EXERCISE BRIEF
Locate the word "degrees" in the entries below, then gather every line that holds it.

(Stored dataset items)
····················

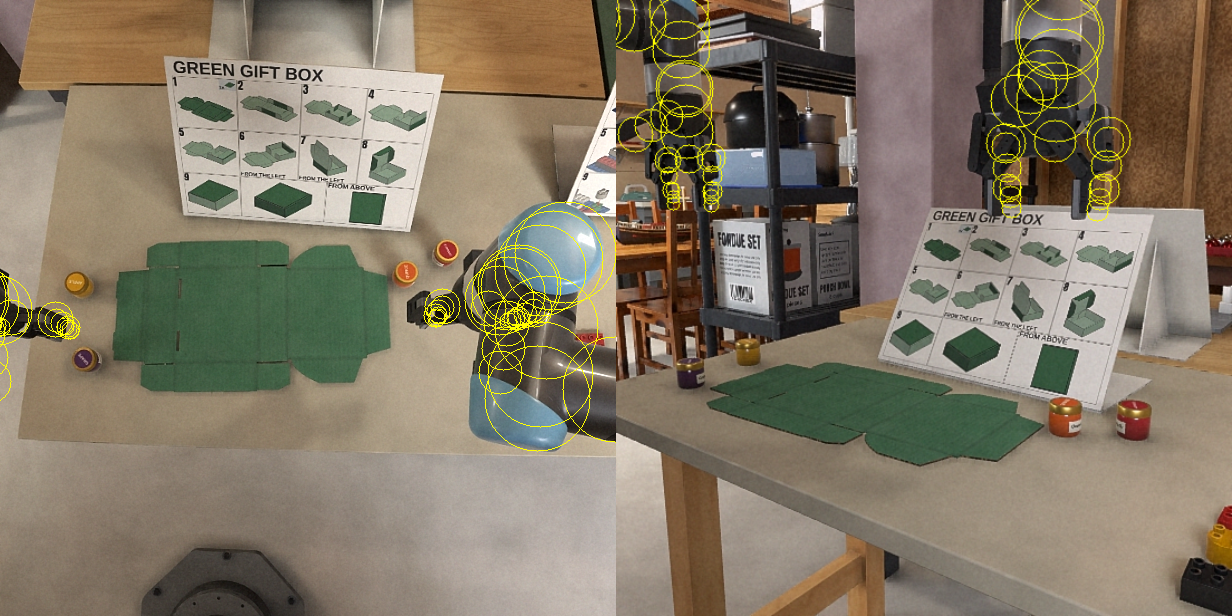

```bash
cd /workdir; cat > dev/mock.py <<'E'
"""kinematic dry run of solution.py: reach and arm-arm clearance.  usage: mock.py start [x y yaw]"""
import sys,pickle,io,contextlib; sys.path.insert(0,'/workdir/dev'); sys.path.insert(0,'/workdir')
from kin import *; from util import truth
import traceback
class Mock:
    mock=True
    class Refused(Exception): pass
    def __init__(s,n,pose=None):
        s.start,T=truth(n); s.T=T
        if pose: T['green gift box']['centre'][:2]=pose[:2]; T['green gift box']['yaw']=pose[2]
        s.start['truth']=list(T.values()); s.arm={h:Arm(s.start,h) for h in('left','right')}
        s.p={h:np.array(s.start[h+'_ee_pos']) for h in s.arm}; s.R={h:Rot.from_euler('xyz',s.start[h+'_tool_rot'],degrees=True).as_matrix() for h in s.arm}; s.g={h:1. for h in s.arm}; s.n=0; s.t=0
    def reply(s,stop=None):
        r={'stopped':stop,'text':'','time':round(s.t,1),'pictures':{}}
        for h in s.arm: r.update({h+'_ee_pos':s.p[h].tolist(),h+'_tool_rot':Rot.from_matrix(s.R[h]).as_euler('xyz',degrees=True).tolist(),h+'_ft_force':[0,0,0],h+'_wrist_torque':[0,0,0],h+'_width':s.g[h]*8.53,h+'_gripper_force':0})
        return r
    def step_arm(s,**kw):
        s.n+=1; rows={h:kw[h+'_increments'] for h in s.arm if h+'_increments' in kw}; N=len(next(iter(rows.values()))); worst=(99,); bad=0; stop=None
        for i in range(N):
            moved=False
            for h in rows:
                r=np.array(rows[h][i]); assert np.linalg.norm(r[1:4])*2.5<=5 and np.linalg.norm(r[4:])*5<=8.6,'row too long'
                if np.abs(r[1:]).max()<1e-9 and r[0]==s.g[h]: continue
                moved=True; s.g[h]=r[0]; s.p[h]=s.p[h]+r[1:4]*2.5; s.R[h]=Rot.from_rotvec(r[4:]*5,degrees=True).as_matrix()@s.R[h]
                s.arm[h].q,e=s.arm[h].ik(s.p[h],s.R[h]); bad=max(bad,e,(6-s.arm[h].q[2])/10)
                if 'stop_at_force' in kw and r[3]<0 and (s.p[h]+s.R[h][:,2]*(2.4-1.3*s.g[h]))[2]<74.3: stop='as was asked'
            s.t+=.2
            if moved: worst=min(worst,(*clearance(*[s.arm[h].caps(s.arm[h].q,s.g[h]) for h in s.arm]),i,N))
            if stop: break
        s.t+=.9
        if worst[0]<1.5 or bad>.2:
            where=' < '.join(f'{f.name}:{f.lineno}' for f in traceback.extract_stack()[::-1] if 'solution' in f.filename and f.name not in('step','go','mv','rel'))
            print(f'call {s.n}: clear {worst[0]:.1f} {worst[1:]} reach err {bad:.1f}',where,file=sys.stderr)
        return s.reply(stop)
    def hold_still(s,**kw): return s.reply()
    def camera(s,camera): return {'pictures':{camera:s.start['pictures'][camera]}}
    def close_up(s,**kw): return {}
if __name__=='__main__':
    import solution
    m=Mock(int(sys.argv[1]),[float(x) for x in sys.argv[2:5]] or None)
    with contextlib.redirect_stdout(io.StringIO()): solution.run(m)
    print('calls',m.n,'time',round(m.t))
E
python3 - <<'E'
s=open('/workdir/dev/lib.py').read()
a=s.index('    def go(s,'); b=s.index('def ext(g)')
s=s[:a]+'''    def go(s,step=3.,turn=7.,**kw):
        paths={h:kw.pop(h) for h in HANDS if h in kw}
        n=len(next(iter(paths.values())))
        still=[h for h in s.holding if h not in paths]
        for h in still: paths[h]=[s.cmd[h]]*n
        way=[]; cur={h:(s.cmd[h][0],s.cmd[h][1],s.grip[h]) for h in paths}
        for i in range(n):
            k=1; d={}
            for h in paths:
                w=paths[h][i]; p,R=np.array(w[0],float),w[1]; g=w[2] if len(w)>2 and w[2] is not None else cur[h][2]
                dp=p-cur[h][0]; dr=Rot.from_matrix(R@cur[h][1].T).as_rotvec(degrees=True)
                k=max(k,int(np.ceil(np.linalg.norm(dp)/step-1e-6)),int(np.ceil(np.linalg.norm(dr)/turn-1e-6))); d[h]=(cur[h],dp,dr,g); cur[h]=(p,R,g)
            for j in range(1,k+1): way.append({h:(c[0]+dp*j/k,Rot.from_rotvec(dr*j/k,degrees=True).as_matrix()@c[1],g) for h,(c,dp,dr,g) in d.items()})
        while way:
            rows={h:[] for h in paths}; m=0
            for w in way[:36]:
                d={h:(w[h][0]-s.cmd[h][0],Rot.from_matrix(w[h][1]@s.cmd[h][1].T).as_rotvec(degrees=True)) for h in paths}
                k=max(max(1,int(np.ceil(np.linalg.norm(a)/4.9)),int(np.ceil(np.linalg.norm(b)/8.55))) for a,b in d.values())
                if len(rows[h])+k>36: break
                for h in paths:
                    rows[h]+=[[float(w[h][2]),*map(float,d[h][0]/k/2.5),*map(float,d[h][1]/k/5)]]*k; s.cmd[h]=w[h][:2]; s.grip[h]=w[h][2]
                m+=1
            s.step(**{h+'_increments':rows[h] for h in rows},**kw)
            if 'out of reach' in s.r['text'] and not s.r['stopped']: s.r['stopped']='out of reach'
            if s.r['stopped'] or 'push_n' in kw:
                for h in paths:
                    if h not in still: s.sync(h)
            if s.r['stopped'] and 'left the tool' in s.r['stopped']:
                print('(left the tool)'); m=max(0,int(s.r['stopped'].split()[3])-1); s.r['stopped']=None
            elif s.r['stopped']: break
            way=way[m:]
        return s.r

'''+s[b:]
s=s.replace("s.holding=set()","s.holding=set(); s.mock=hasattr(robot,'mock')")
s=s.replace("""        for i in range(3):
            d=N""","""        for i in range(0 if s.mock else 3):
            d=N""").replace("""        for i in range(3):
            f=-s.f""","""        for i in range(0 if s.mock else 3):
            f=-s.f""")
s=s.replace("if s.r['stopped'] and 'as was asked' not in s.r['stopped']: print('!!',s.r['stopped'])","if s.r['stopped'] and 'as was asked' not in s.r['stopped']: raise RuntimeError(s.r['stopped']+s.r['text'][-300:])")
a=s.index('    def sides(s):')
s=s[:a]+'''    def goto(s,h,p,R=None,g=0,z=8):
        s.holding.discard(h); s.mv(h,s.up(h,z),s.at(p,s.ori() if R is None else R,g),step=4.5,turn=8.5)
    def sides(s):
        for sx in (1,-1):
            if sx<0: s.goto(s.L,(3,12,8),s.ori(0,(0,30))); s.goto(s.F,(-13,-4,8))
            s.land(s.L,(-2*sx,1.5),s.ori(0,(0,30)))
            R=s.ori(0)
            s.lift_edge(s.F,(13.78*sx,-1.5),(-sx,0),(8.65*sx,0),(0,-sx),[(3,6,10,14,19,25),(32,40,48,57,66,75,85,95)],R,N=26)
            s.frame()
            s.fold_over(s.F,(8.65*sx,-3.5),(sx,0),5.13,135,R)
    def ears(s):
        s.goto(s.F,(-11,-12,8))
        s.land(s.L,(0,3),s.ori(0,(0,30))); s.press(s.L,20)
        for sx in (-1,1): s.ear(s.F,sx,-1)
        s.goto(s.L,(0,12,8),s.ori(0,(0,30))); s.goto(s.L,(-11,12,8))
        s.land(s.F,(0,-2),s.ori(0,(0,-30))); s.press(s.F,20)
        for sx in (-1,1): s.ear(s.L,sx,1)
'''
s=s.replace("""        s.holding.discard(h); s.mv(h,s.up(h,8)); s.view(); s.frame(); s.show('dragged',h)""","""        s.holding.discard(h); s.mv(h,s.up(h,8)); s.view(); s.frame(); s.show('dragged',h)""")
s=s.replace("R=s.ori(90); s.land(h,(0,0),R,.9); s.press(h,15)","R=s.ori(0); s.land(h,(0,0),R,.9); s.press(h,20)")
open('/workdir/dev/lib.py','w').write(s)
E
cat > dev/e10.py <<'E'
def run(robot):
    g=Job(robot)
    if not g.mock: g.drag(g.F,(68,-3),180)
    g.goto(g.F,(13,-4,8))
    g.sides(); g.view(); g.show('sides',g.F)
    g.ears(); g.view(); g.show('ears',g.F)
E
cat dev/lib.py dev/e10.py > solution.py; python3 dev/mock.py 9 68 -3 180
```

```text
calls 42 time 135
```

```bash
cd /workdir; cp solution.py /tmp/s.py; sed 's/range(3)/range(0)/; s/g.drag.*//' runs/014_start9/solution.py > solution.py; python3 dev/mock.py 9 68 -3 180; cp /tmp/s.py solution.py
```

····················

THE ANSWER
        s.p={h:np.array(s.start[h+'_ee_pos']) for h in s.arm}; s.R={h:Rot.from_euler('xyz',s.start[h+'_tool_rot'],degrees=True).as_matrix() for h in s.arm}; s.g={h:1. for h in s.arm}; s.n=0; s.t=0
        for h in s.arm: r.update({h+'_ee_pos':s.p[h].tolist(),h+'_tool_rot':Rot.from_matrix(s.R[h]).as_euler('xyz',degrees=True).tolist(),h+'_ft_force':[0,0,0],h+'_wrist_torque':[0,0,0],h+'_width':s.g[h]*8.53,h+'_gripper_force':0})
                moved=True; s.g[h]=r[0]; s.p[h]=s.p[h]+r[1:4]*2.5; s.R[h]=Rot.from_rotvec(r[4:]*5,degrees=True).as_matrix()@s.R[h]
                dp=p-cur[h][0]; dr=Rot.from_matrix(R@cur[h][1].T).as_rotvec(degrees=True)
            for j in range(1,k+1): way.append({h:(c[0]+dp*j/k,Rot.from_rotvec(dr*j/k,degrees=True).as_matrix()@c[1],g) for h,(c,dp,dr,g) in d.items()})
                d={h:(w[h][0]-s.cmd[h][0],Rot.from_matrix(w[h][1]@s.cmd[h][1].T).as_rotvec(degrees=True)) for h in paths}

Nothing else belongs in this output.